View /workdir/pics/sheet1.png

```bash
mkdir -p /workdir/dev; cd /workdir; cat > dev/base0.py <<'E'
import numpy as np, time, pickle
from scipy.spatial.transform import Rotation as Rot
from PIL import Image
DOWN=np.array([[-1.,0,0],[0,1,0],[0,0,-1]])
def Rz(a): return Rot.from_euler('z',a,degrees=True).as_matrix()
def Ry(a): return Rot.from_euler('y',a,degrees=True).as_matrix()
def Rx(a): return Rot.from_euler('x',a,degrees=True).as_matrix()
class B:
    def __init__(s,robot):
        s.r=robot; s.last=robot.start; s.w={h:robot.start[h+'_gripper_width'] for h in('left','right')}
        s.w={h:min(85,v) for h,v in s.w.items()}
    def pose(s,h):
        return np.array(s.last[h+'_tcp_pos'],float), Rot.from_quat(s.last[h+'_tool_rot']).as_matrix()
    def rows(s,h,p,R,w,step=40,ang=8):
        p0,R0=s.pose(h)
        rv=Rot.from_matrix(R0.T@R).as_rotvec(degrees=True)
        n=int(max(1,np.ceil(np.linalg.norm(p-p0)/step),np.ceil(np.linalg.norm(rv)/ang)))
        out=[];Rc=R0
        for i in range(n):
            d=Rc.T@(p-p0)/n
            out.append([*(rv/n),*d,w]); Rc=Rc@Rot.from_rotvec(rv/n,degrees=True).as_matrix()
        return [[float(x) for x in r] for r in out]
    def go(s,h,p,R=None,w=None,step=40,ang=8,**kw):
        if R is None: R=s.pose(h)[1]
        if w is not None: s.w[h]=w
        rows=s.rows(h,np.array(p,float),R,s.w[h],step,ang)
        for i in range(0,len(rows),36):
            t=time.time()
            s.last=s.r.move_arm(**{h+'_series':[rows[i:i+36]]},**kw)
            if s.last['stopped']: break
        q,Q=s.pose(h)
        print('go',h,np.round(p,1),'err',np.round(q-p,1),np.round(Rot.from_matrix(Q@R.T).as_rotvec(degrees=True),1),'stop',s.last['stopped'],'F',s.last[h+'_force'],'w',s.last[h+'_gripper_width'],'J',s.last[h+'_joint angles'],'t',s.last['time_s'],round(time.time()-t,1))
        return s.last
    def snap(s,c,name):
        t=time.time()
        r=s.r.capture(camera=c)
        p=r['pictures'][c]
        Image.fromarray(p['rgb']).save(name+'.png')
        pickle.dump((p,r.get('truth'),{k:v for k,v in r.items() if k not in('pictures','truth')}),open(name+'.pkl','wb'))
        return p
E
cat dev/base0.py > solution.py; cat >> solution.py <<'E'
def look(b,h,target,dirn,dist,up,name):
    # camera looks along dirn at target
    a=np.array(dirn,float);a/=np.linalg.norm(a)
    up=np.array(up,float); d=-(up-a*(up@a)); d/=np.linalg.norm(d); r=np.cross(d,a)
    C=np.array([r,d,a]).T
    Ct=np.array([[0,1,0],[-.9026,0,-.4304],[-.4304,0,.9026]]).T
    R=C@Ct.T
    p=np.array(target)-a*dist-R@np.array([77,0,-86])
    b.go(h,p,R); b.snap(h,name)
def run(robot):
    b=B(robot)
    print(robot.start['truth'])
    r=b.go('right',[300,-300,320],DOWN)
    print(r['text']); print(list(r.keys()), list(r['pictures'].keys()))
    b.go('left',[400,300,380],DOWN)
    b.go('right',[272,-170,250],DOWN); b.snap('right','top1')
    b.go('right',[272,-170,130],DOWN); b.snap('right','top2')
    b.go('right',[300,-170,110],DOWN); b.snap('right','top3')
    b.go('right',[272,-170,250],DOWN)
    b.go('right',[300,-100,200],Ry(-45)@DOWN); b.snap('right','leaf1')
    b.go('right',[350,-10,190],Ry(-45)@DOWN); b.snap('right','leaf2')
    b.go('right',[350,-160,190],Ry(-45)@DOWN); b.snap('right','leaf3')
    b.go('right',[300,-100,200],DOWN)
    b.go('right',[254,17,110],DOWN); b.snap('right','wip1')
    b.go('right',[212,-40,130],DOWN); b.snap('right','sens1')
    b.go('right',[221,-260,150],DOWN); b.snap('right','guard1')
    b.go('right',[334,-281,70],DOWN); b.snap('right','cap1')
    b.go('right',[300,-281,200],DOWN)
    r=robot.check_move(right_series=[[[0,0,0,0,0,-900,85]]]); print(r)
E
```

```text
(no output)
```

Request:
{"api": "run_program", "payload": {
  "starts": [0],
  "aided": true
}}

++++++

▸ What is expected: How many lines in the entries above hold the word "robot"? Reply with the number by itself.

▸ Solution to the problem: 6